These chemicals’ shapes change on the fly – they can form triangles and other shapes when frozen, and revert to their original state once warmed back up, and they may hold the key to the development of ever-changing materials.

Contrary to previously thought, forms in nature could also develop based on the physical properties of material.

These are the findings of new study from University of Cambridge and Bulgaria’s Sofia University researchers, who reported the results in the journal Nature and highlighted the research’s potential use in creating paints, personal and household products, and pharmaceuticals.

Shapeshifting Frozen Oil

“There are many ways that non-biological things take shape,” said study lead Dr Stoyan Smoukov from Cambridge, seeking to know what drives the process, how to control it, and the links between the process in biological and artificial realms.

Through freezing oil droplets while in a soapy solution, the researchers found that the droplets shifted shapes, from triangles and octagons to hexagons and fibers. The chemicals can return to their original shape once the solution is re-warmed.

Previous techniques to create the same complex shapes were highly controllable yet lacked efficiency in the amount of material utilized or required expensive equipment.

The Matter of Morphogenesis

What could be driving this process known as morphogenesis?

This process is known in animals to control cell distribution during embryonic development as well as play a role in mature animal processes such as tumor growth. Alan Turing proposed in the 1950s that it is driven by reaction diffusion, where local chemical reactions lead substance spread through a given space.

According to recent studies, though, it is materials’ physical properties that control morphogenesis – possible anticipated by Turing but unlikely to be determined with the computer systems of his time.

 Plastic Crystal Phase

Based on further probing, key in the shapeshifting of materials is the self-assembling of a plastic crystal stage forming beneath the droplets’ surface.

“This plastic crystal phase seems to be what’ causing the droplets to change shape, or break their symmetry… it’s vital we understand what causes symmetry breaking,” explained Smoukov.

Plastic crystals, a special state of matter, can be considered the alter ego of many TV screens’ liquid crystals, according to Smoukov. Both plastic and liquid crystals are deemed the transition phase between liquid and solid states.

Plastic crystals have disorder in their molecules’ orientation, which makes them extremely deformable. Droplets alter their shape along with these crystals, with the shapes’ sequence also controllable via adjusting the droplet size or lowering the temperature of the soapy solution.

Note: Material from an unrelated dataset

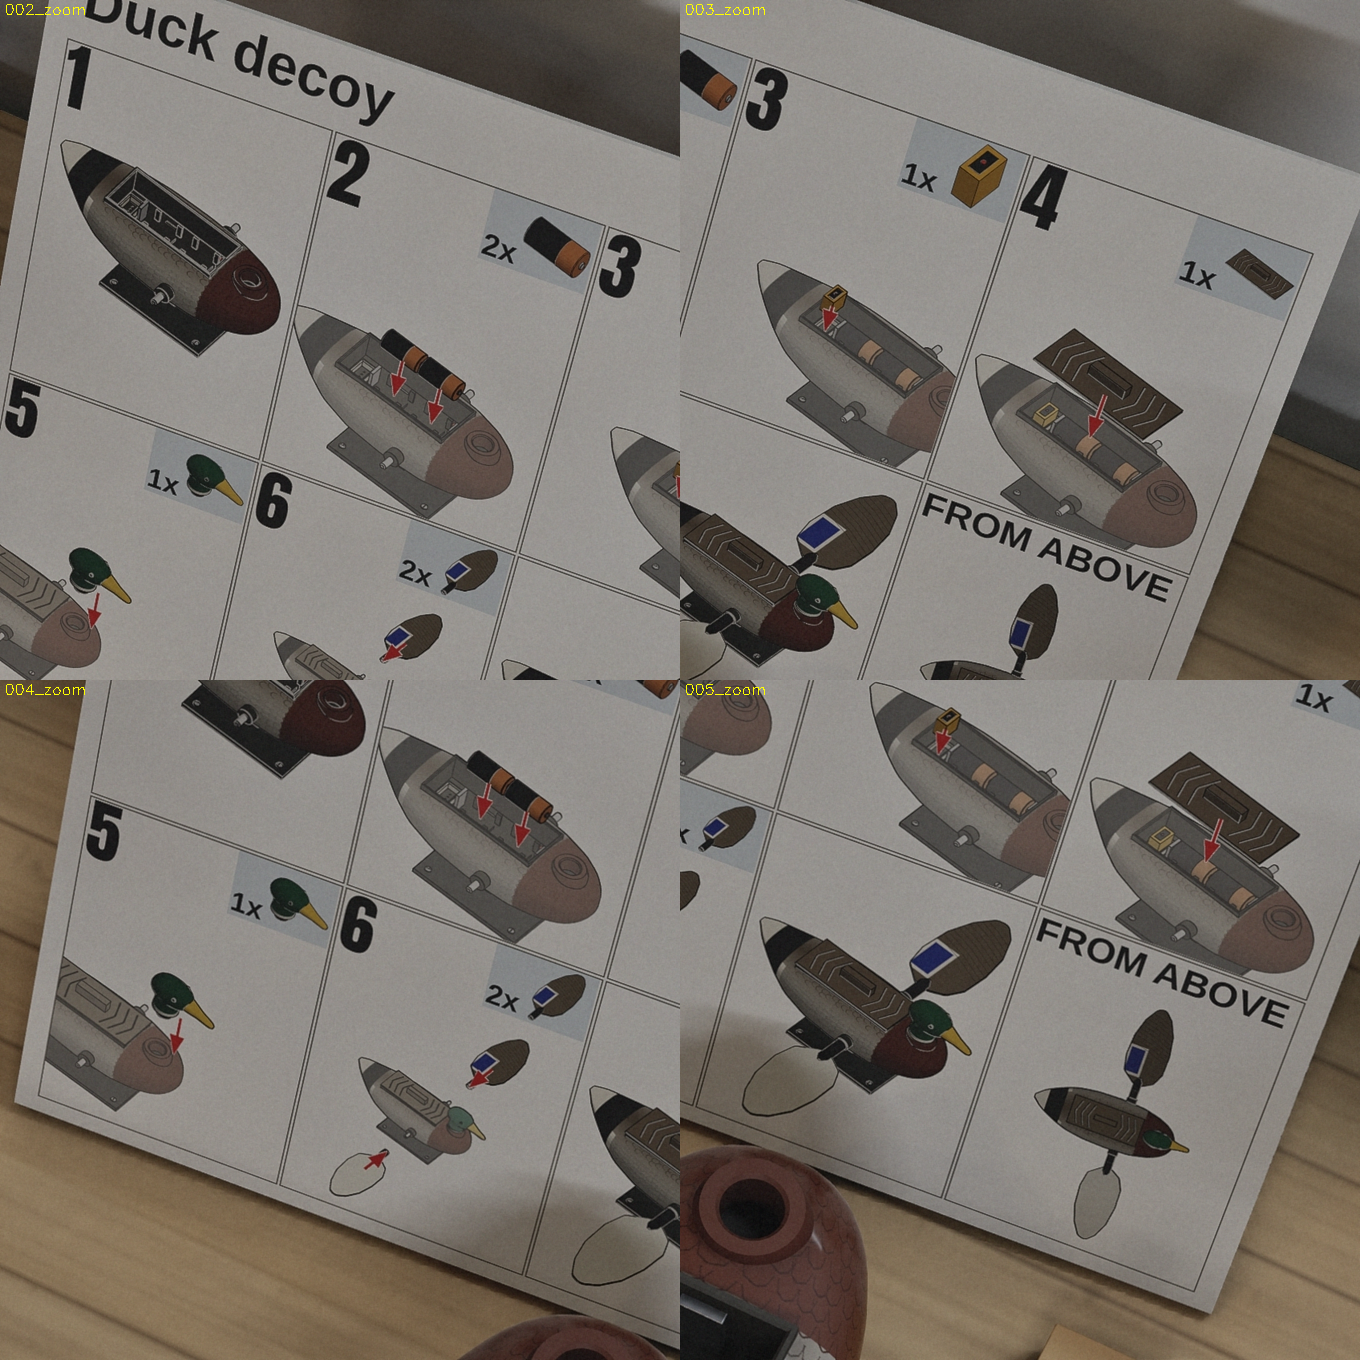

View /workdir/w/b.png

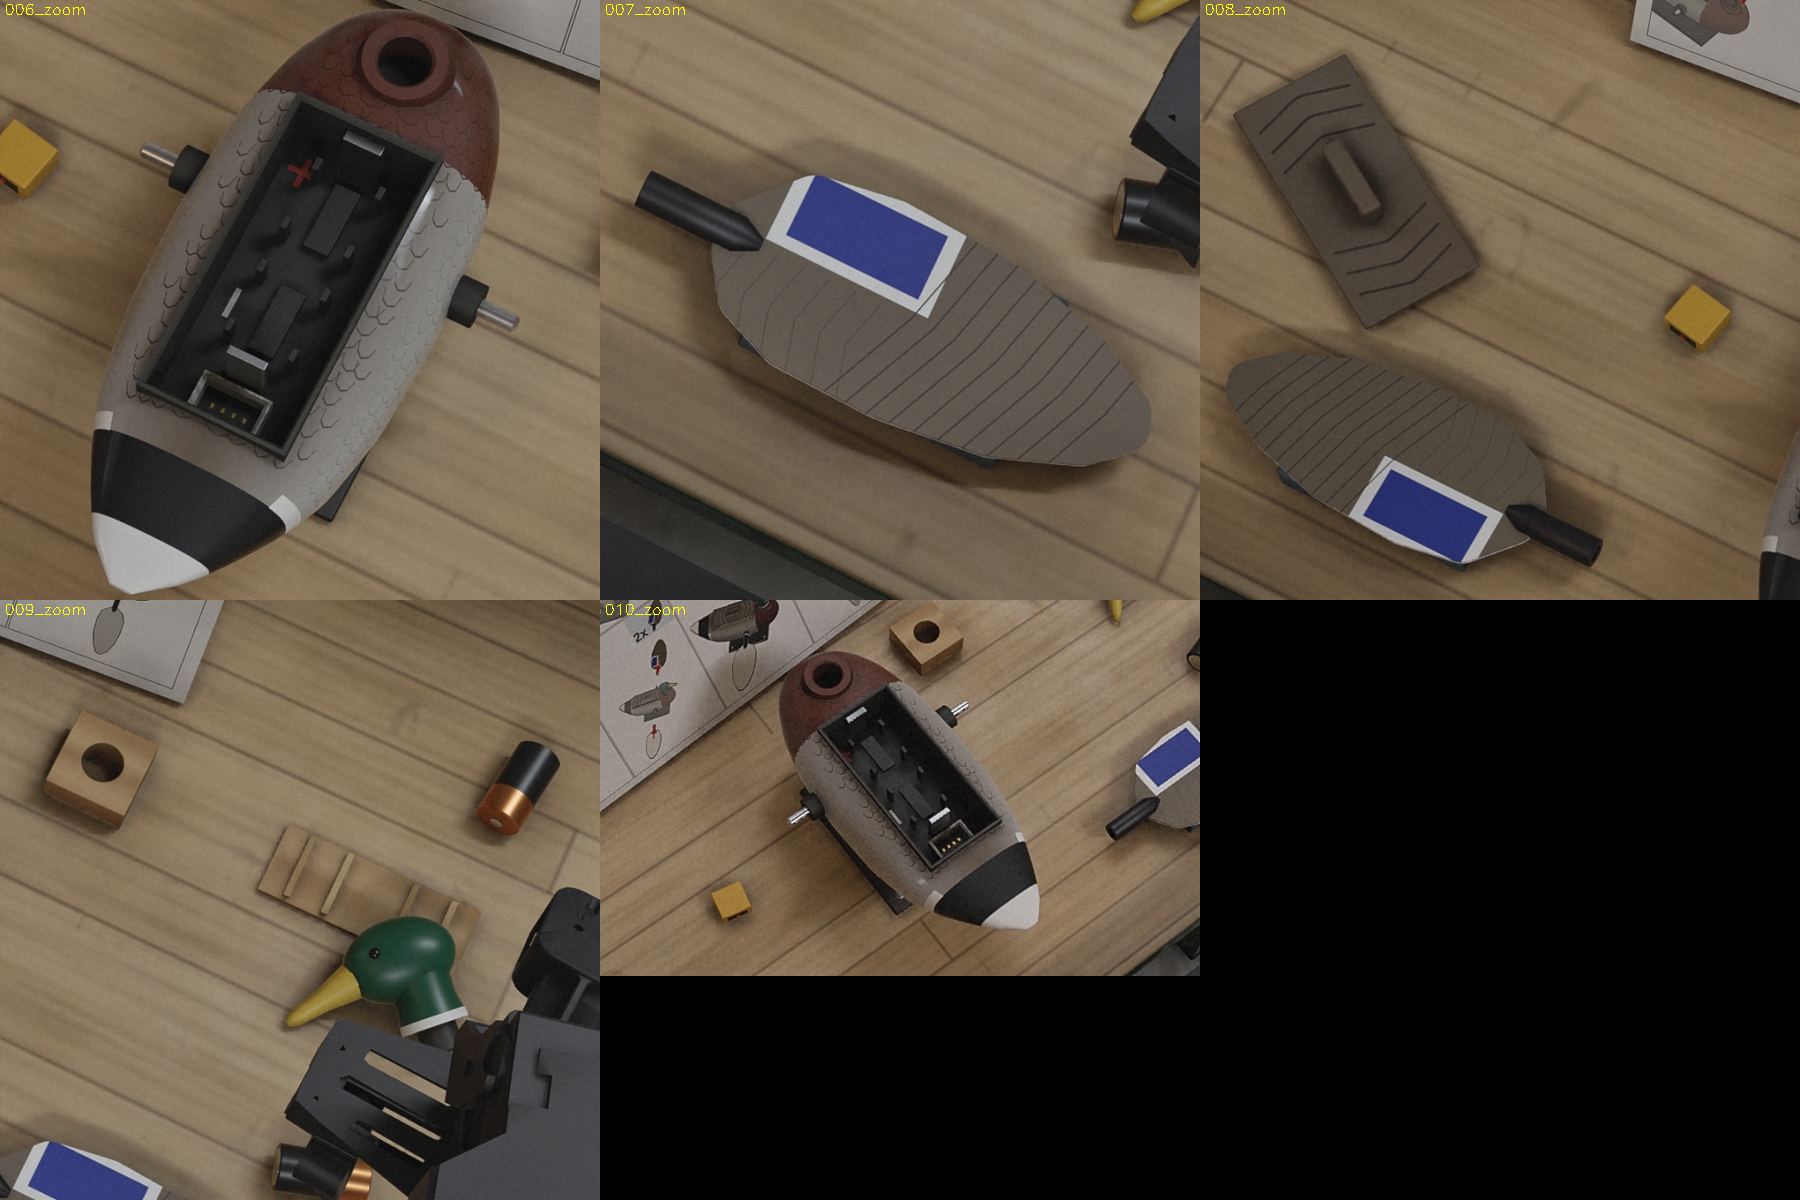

Non-Living Things Mimicking Living Ones

Multiple applications using small-droplet emulsions – ranging from household items to pharmaceutical goods – are expected to benefit from this level of control detected by the team.

Flexible devices are one, and could be the first step toward gadgetry with nature adapting to the users’ needs.

For lead author and Sofia University professor Nikolai Denkov, this is the first time that the plastic crystal phase is explored for showing this much variety of shape changes. Co-author Slavka Tcholakova, too, believes this can spur more studies in soft matter and materials science.

“[I]t’s curious to observe such life-like behavior in a non-living thing – in many cases, artificial objects can look more ‘alive’ than living ones,” said Smoukov.